The suitcase CEO: extended Stay America has its headquarters in Charlotte, but how N.C. can the company be when Jim Donald lives in Washington state?

AuthorCampbell, Spencer
PositionCover story

Eighteen years ago, Jim Donald got his first shot at CEO when he became president and chairman of Pathmark Stores Inc., a 143-supermarket chain with $4.1 billion of annual sales. He had spent most of his career running grocery stores--known for his knack of pinpointing problems in them --so on his first day on the job he visited a few of Pathmark's near its Woodbridge, N.J., headquarters. He started at a Newark location at 1:30 a.m. "Welcome," a sign near the entrance read. "We're glad you're here." The razor-wire fencing said otherwise. Inside, an employee was stocking cereal. Donald, often described as charming and personable, asked how he was doing. "What the eff is it to you?" came the reply.

"It was really messed up," Donald says of Pathmark. Nearly a decade earlier, a $1.8 billion leveraged buyout had thwarted a hostile takeover but left the company with debilitating debt. The novice chief executive faced dwindling market share, neglected stores with leaky roofs and embittered employees. Frank Vitrano, then the chain's vice president and treasurer, recalls the first meeting Donald held. "I think his opening slide was "We're a sick, sick company/" His remedy: grow sales, increase margins, cut costs and get better returns on capital. Nothing revolutionary, Vitrano admits. Donald also launched GREAT --an acronym, but Vitrano can't remember for what--Service, a customer-relations program. "Initially, you'd look at this, and you'd say, 'Is this almost too folksy?' But Jim had a way at continuing to reiterate it and continuing to drive home the message."

During his third month, Donald took his carousel of slides to the company's largest creditors. Three months passed. No help came. So he arranged a breakfast meeting of top vendors, creditors and management at the Newark Hilton. "Good morning," he told the nearly 2,000 people there. "I have bad news today." Pulling on a pair of gloves, he yanked the lid off a box and removed an enormous, dead fish. "We are the salmon swimming upstream in the final days of its life." Competitors, holding in the current, were laughing at Pathmark's upstream struggle. Bankers were bears ready to pounce. "We're that salmon, and we're in the lake, and we're dead. I need your help." He thanked the audience and walked off the stage.

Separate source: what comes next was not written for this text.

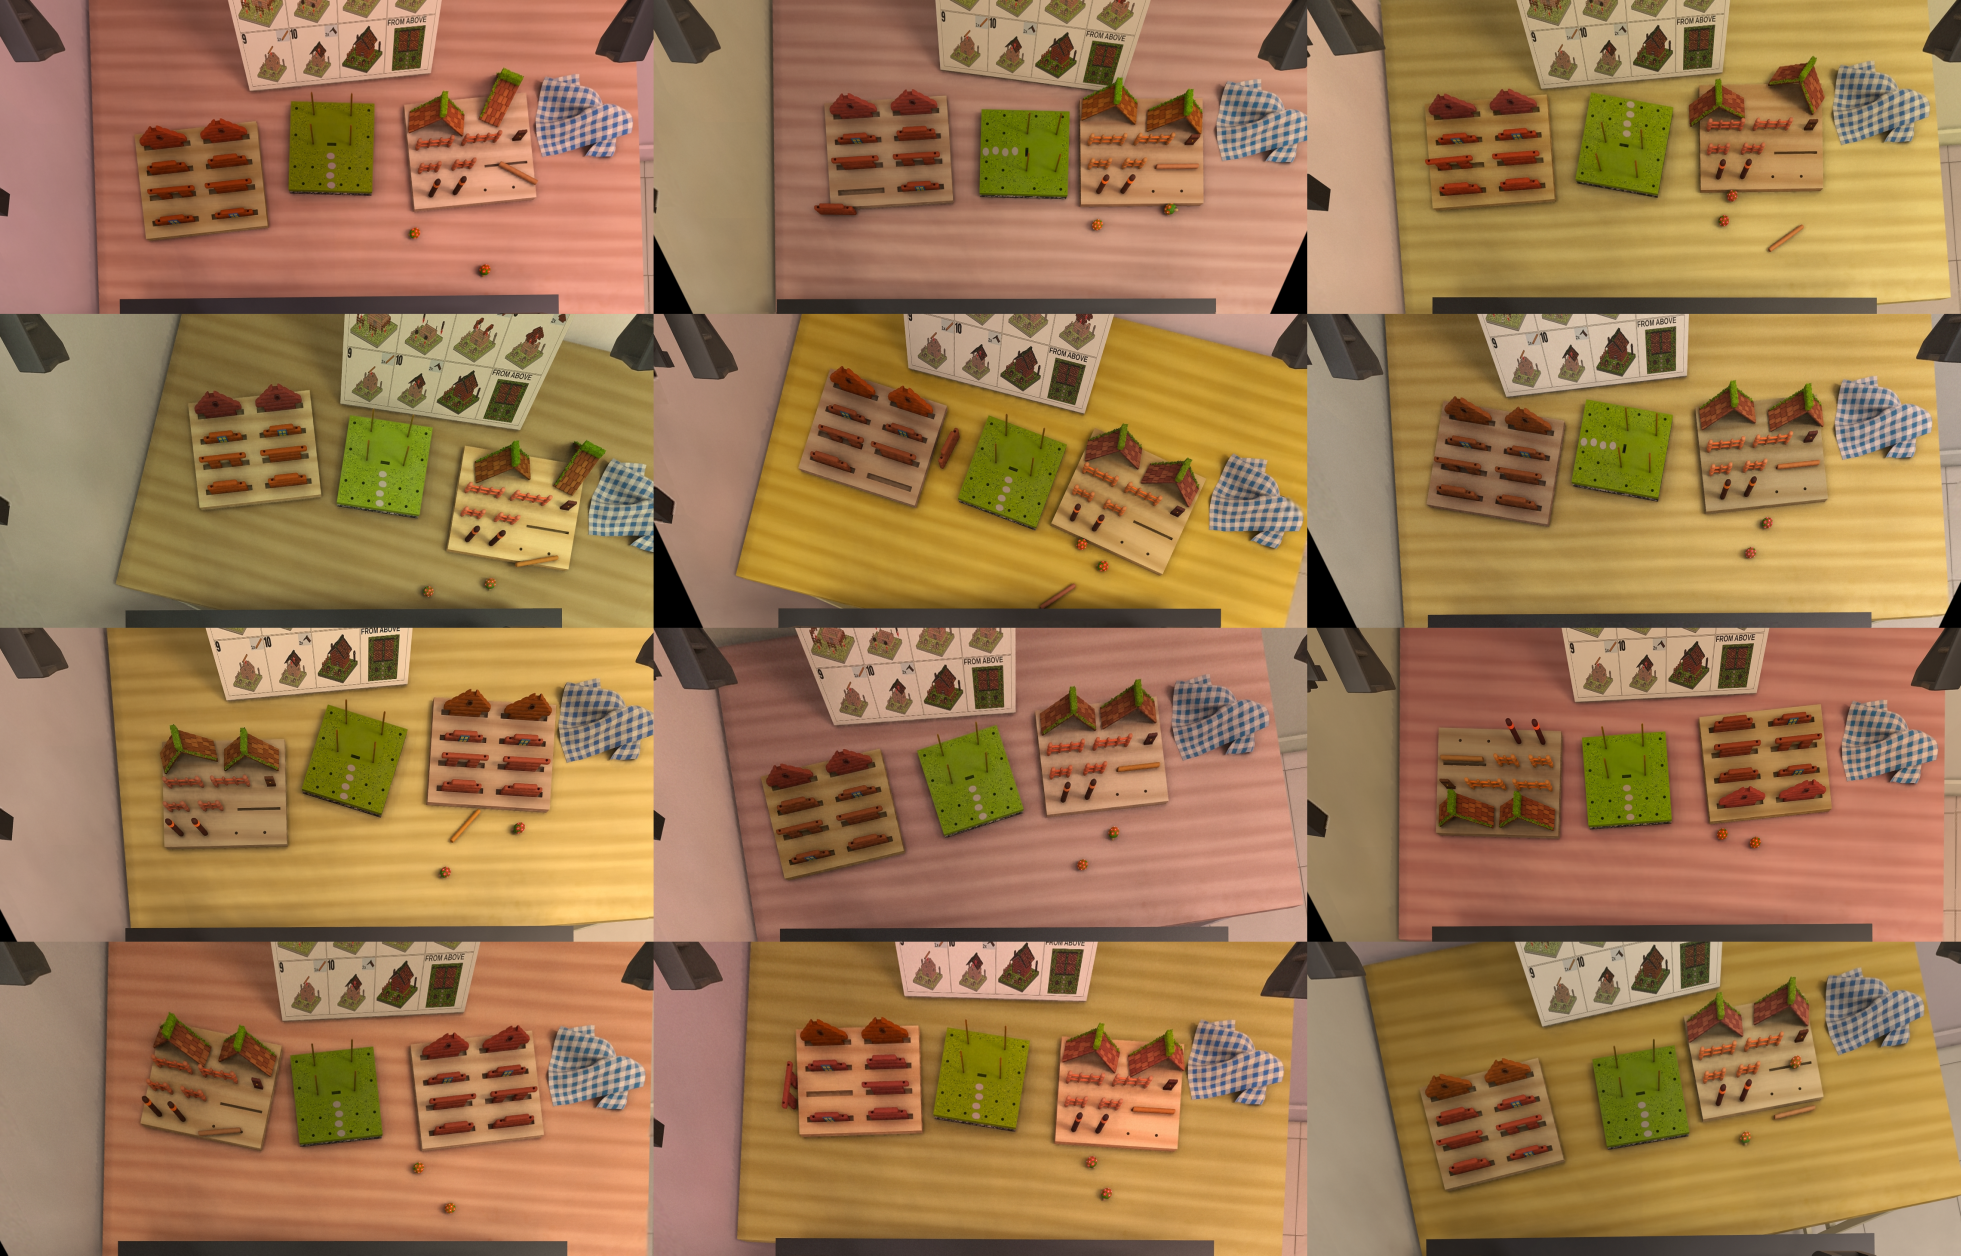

"It was well-received," says Vitrano, who became chief financial officer in 1998 and is now CFO of Camp Hill, Pa.-based Rite Aid Corp. "He just has a way about himself of being able to get the message across. And the fish story was pretty good. From an investor's standpoint, from a banker's standpoint, they're looking for what's new, what's going to change, what's exciting, what's creative, and clearly they saw that in Jim."

Donald told the tale to Elon University students shortly after becoming CEO of Charlotte-based Extended Stay America Inc. in 2012. His point was that every leader needs a "fish story" to communicate his vision. The title of the lecture was "Take the Job No One Wants," a fair summation of his career. Even before Pathmark, companies summoned him when sales slumped and morale plunged, and his energy and ability to connect with every rung of the corporate ladder earned him a reputation as a first-rate fixer. "There are certain traits you need to have in order to be a successful turnaround guy," Vitrano says. "And I think Jim has a lot of those traits." The problem came when he took a job every exec--well, many of them--wanted. In 2005, he became president and CEO of Seattle-based Starbucks Corp. He was fired almost three years later, after the stock plummeted. He declined to be interviewed for this story but told Fortune magazine in 2008: "First phone call was to my mom. Probably the toughest day I've ever faced, ever. Ever, ever, ever!"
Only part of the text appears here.